Circular Dichroism (CD) measurements

As the protein contains a potential Ca2+-binding domain, Ca2+-binding will change its conformation of secondary structure which can be detected by CD [34], [35], [36]. CD measurements were carried out on a J-810 Circular Dichroism Spectrometer (Jasco, Japan) with the Jasco Spectra Manager software at room temperature. Three samples were assayed: purified rCsseverin in PBS, purified rCsseverin in PBS containing 1 µM CaCl2, and purified rCsseverin in PBS containing 1 µM EDTA to remove combined Ca2+ during expression of rCsseverin in bacteria and purification in solutions. Secondary structure was analyzed using Jasco Spectra Manager Secondary Structure Analysis program. Far-UV CD spectrum was acquired using a 0.2 mm path length cell at 0.2 nm intervals over the wavelength range from 190 to 250 nm. Three scaning values were averaged for each sample and were corrected by subtracting buffer contribution from parallel spectra in the absence of Csseverin. The concentration of Csseverin was kept at 1 µM in 10 mM sodium phosphate buffer pH 7.4 and then the CD data were converted to molar units.

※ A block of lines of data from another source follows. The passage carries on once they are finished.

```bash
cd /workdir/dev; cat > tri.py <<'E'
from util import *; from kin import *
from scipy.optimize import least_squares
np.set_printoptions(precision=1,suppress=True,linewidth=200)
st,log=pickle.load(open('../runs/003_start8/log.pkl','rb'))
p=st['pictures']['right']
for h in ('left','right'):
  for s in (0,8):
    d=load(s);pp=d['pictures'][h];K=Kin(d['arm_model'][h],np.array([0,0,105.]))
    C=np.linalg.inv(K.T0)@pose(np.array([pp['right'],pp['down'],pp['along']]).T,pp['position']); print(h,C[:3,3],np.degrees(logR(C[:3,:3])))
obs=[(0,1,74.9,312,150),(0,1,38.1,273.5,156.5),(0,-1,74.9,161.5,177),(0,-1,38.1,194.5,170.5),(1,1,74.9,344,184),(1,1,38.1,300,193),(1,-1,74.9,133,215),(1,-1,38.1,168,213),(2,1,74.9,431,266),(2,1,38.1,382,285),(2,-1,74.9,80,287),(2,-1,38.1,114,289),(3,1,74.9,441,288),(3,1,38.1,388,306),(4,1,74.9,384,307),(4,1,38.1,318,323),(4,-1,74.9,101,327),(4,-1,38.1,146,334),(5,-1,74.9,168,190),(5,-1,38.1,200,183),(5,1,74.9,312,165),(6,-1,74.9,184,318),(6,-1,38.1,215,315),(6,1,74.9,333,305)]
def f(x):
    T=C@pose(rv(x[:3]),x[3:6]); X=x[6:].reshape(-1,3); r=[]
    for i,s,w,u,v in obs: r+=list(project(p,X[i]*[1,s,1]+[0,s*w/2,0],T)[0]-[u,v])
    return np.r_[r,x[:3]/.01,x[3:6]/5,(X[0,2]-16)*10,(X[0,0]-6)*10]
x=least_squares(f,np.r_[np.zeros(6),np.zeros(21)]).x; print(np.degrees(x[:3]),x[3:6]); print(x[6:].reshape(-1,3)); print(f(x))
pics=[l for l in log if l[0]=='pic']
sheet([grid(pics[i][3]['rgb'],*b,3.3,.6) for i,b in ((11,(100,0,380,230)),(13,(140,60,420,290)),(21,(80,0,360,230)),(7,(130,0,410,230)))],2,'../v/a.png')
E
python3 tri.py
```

Actin binding activity of rCsseverin

Gel overlay assay and immunocytochemistry were employed to investigate the actin binding activity of rCsseverin. F-actin (from rabbit muscle, 99% similar to human F-actin, Sigma-Aldrich) and its fragments digested with 0.25% trypsin (Sigma-Aldrich, USA) at 37°C for 1 h, were separated on 12% SDS-PAGE and electrophoretically transferred onto PVDF membranes. Membranes then were blocked with TBS-T (25 mM Tris-HCl, pH 7.2, 50 mM NaCl, 0.5% Tween-20) containing 5% BSA overnight at 4°C and washed (3 times, for 15 min each) in TBS-T. Then, membranes were incubated with 0.1 mg/ml rCsseverin in TBS-T for 1 h at room temperature. After washing extensively, membranes were incubated with anti-Csseverin rat serum (1∶100 dilutions) in TBS-T for 1 h at room temperature. The membranes were incubated with 1∶2000 HRP-conjugated secondary antibodies against rat IgG in TBS-T for 1 h at room temperature after washing. Following extensive washing in TBS-T, the membranes were at last incubated with diaminobenzidine substrate solution to develop color after washing again [37].

In immunocytochemistry assay, the PLC cells were seeded into sterile Petri dish (Nest, diameter of 15 mm) which is special for the detection of laser scan confocal microscopy, at a density of 2×104 cells per well and then cultured for 24 h. The PLC cells were washed four times with PBS and then fixed with 2 ml of 4% paraformaldehyde solution in PBS at room temperature for 30 min, then treated with 50 mM NH4Cl for 10 min, to reduce aldehyde groups. The cells were permeabilized for 4 min at 4°C with 0.3% Triton X-100 in PBS. At the next step, cells were incubated in PBS buffer containing 3% of BSA for 1 h, followed by coated with rCsseverin overnight at 4°C. To visualize cytoskeleton, cells were incubated overnight at 4°C with mouse anti human F-Actin monoclonal antibody (AbD Serotec, UK) diluted 1∶1000, then subsequently incubated overnight at 4°C with rat anti-rCsseverin serum (1∶100) for 12 h at 4°C. The incubation with secondary antibodies was carried out at RT for 2 h, using fluorescein isothiocyanate (FITC)-conjugated goat anti-mouse IgG (Proteintech, USA) diluted 1∶200 and Cyanine dye 3 (Cy3)-conjugated goat anti-rat IgG (Proteintech, USA) diluted 1∶400 at the same time. All antibodies were diluted with 1% BSA in PBS buffer and all steps described above were preceded by intensive washes in PBS. After finally washing with water, cover dishes were mounted on slides with Hoechst 33258 (Sigma, USA). By contrast, to visualize whether rCsseverin could bind with cytoskeletal actin filaments in vitro, PLC cells were serum-starved overnight after incubating 24 h in standard conditions, and coated with rCsseverin in DMEM with 2% FBS for 48 h before fixed with 4% paraformaldehyde solution. The following steps were similar with that mentioned above previously. Images were finally obtained with the LSM 710 laser scanning confocal microscope (Zeiss).

Apoptosis assays

After being induced spontaneous apoptosis by serum-starved for 24 h and treated with rCsseverin at different concentrations of 10, 20, 40, 80 µg/ml and PBS for 48 h, 1–5×105 PLC cells were collected by centrifugation, and then incubated with Annexin V/propidium iodide (PI), provided by the Apoptosis Detection Kit (Lankebio, China). The cells were washed twice in PBS and resuspended in 500 µl of 1×Binding Buffer before being incubated with 5 µl of Annexin V and 10 µl of PI. The cells were then analyzed by using flow cytometry after incubation for 5–10 min in dark. Early apoptotic cells were stained with AnnexinV alone whereas necrotic and late apoptotic cells were stained with both Annexin V and PI.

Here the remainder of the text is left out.